Посреди Триумфальной площади был невысокий, выложенный камнем бассейн. К нему всегда тянулась длинная вереница саней.
Здесь извозчики поили коней. За время, которое приходилось простаивать в очереди, извозчик успевал, не слезая с воза, постричься у бродячего цирюльника или подбить сапоги у бродячего сапожника.
На углу Триумфальной площади стояло небольшое здание, окрашенное полосами белого и чёрного цвета. Это была будка – жилище будочника. Такие будки стояли на многих московских перекрёстках.
Будочник – блюститель порядка в пушкинской Москве. Для устрашения населения он был вооружён средневековой алебардой, пригодной разве что для рубки капусты. Грязные, небритые, мрачные будочники были посмешищем москвичей. Их неряшливость, нерадивость и пристрастие к «физическому порицанию», как тогда вежливо называли мордобой, были притчей во языцех.
„Мужики“
Под словом «мужик» разумели не только крестьян и дворовую челядь, но и сапожников, каретников, разносчиков рыбы, мясников с деревянными лотками на голове и огромными ножами у пояса.
Многие из них были крепостные, которых помещики отпускали в город на оброк. В городе они занимались каким-либо ремеслом, но, оставаясь собственностью барина, должны были высылать ему большую часть своего заработка.
Помещик мог в любой момент отозвать мастера из Москвы в деревню и заставить его возить навоз, чистить конюшни или работать на скотном дворе.

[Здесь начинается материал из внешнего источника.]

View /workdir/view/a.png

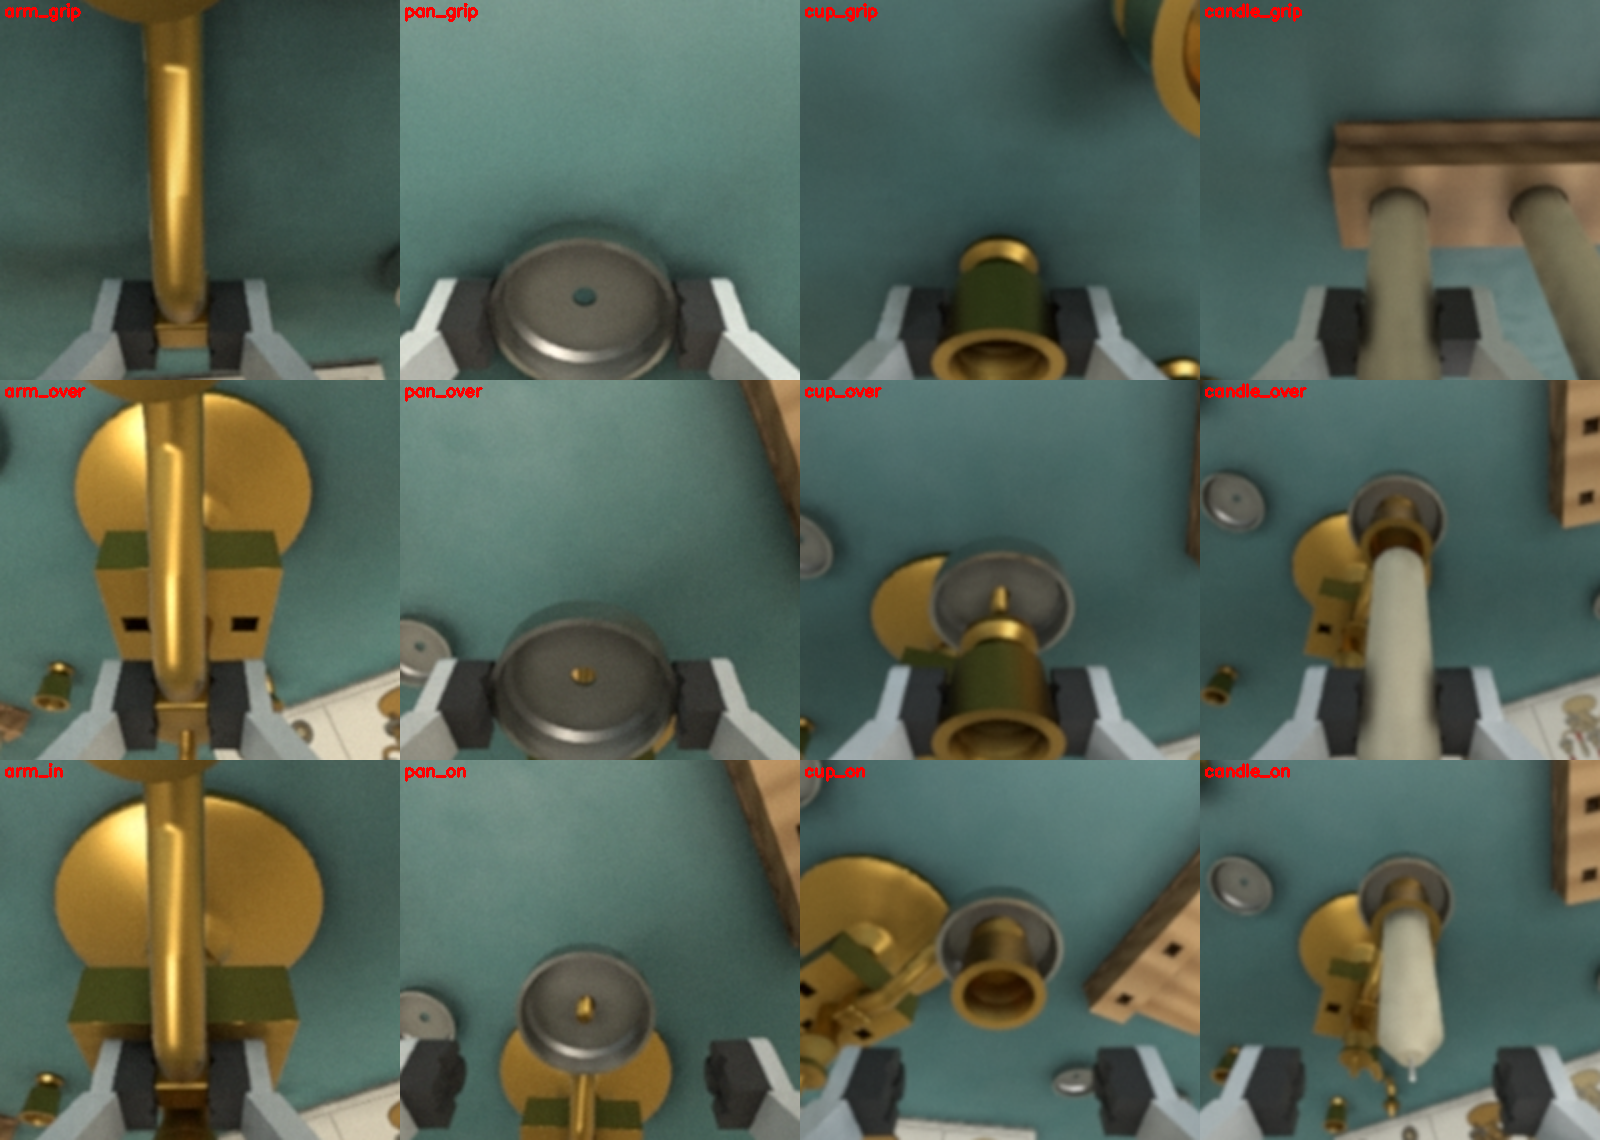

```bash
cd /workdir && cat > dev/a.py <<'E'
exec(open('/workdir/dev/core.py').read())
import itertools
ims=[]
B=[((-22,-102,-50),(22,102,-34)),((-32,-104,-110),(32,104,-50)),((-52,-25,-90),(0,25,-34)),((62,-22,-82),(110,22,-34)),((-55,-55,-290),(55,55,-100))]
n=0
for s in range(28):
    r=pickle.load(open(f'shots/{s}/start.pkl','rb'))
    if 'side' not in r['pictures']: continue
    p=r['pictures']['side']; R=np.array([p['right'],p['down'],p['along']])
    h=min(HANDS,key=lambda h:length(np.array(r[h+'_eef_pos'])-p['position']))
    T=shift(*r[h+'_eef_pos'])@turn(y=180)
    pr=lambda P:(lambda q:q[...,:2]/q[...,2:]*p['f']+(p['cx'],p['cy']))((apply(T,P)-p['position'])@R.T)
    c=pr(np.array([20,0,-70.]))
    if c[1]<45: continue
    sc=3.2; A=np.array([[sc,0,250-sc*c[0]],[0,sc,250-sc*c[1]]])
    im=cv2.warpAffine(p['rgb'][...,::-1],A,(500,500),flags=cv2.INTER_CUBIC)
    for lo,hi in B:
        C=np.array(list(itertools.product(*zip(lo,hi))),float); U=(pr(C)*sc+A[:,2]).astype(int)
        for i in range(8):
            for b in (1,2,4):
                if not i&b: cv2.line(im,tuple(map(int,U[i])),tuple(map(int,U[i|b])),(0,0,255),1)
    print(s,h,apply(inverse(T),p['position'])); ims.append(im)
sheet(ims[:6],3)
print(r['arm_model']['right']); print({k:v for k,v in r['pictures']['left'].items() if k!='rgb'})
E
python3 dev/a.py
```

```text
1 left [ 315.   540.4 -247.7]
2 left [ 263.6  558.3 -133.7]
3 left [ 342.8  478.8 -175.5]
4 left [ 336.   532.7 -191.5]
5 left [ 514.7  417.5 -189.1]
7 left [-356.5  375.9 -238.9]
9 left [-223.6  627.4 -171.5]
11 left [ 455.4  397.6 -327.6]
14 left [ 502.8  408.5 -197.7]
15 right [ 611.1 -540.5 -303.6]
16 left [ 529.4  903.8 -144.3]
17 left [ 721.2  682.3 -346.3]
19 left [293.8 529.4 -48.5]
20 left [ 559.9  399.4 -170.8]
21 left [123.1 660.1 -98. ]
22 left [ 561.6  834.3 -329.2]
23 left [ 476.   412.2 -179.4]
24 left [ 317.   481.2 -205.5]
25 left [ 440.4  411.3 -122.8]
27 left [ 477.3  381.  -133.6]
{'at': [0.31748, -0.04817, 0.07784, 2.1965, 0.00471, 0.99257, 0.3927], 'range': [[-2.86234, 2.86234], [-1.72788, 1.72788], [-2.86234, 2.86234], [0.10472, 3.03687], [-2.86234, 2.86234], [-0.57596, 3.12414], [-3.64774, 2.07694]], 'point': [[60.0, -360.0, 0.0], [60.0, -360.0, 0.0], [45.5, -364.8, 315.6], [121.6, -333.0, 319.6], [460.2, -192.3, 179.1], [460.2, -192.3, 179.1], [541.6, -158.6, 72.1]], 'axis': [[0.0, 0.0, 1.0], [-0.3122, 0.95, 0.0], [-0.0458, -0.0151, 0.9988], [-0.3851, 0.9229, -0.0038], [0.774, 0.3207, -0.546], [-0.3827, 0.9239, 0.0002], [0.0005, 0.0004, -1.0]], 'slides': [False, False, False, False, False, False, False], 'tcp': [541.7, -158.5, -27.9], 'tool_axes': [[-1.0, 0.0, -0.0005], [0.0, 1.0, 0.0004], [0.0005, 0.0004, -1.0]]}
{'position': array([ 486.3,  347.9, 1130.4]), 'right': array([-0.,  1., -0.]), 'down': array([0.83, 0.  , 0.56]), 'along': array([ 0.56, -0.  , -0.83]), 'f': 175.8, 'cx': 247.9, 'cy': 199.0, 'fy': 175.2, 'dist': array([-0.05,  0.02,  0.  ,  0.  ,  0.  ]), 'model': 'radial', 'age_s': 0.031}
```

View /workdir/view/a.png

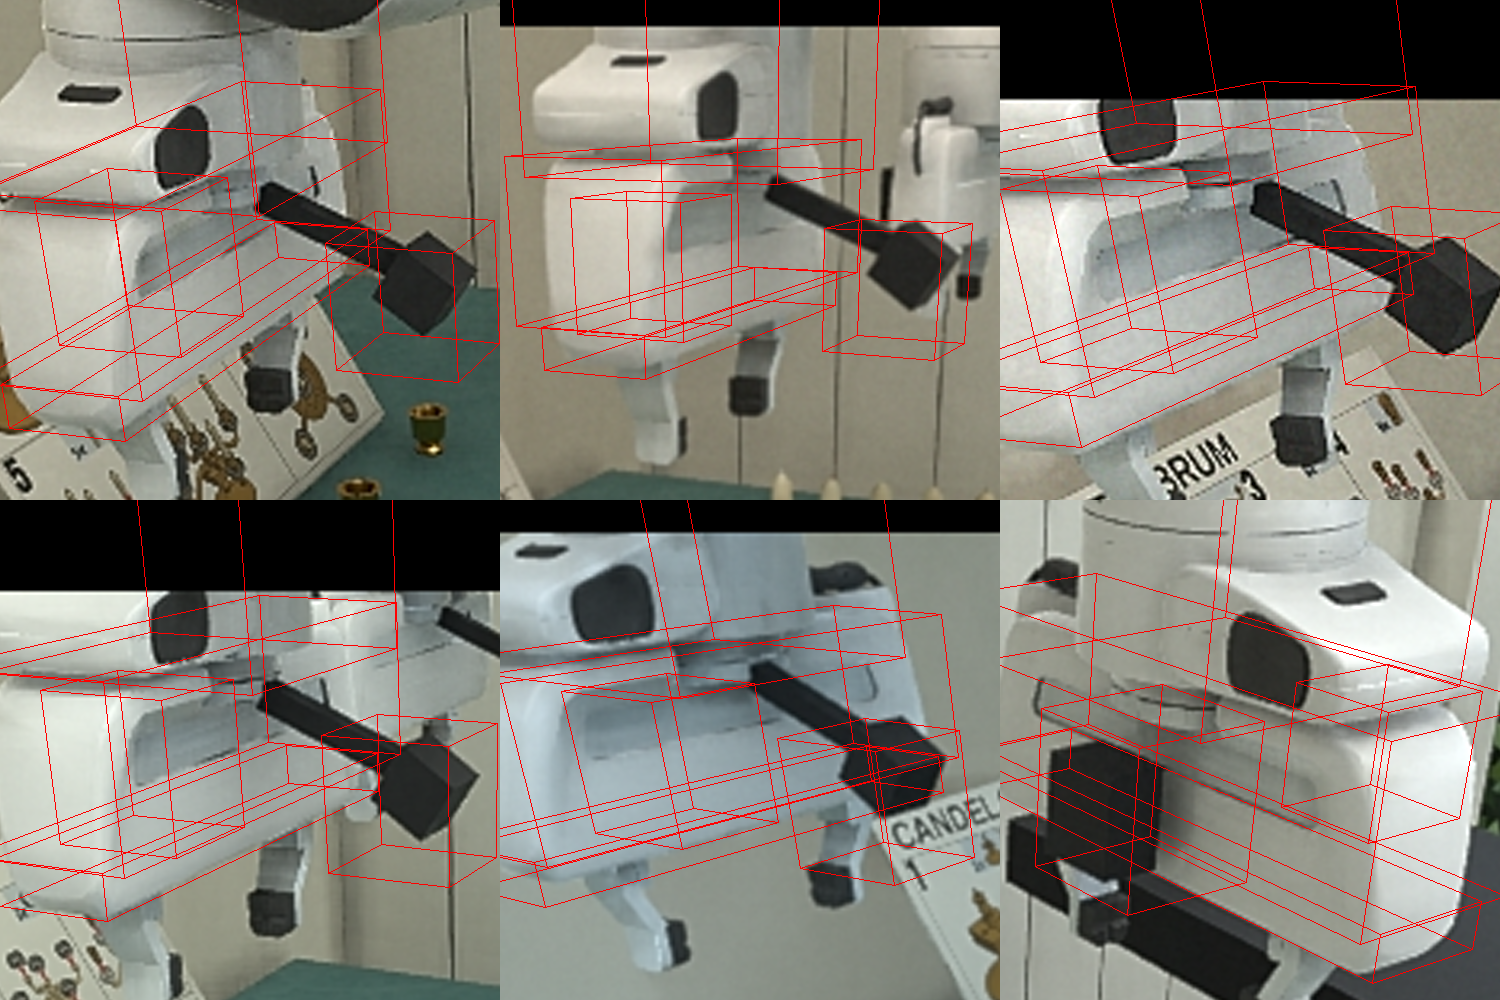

„Возок несётся по Тверской" …
За Триумфальной площадью начиналась Тверская улица. Она была уже не такая широкая и не такая прямая, как Тверская-Ямская. Один дом выбегал на несколько шагов вперёд будто для того, чтобы посмотреть, что делается на улице; другой, точно смущаясь своей неприглядности, отодвинулся назад.
Между двумя богатыми каменными домами неожиданно приютился ветхий деревянный домишко. Он давно бы развалился, не поддержи его соседи с обеих сторон. Рядом с великолепным дворцом – грязная харчевня. Тут же церковь, а около неё бойкая торговля брагой.
«Нестись» по Тверской было не так-то просто. Возы со всякой всячиной подъезжали к многочисленным лавкам и становились не вдоль, а поперёк улицы. «Спрашивается: на чём основано право возов становиться поперёк улицы и загораживать её, когда улица есть земля городская, и пользование ею принадлежит всем обывателям города, а не тому или другому лицу, хотя бы он был извозчик или лавочник?» – патетически вопрошал современник.
Не только проехать, но даже и пройти по Тверской было не всегда легко. Пешеход рисковал наткнуться на вёдра, кадки, мешки, корыта с овсом для лошадей, которые стояли прямо на тротуарах.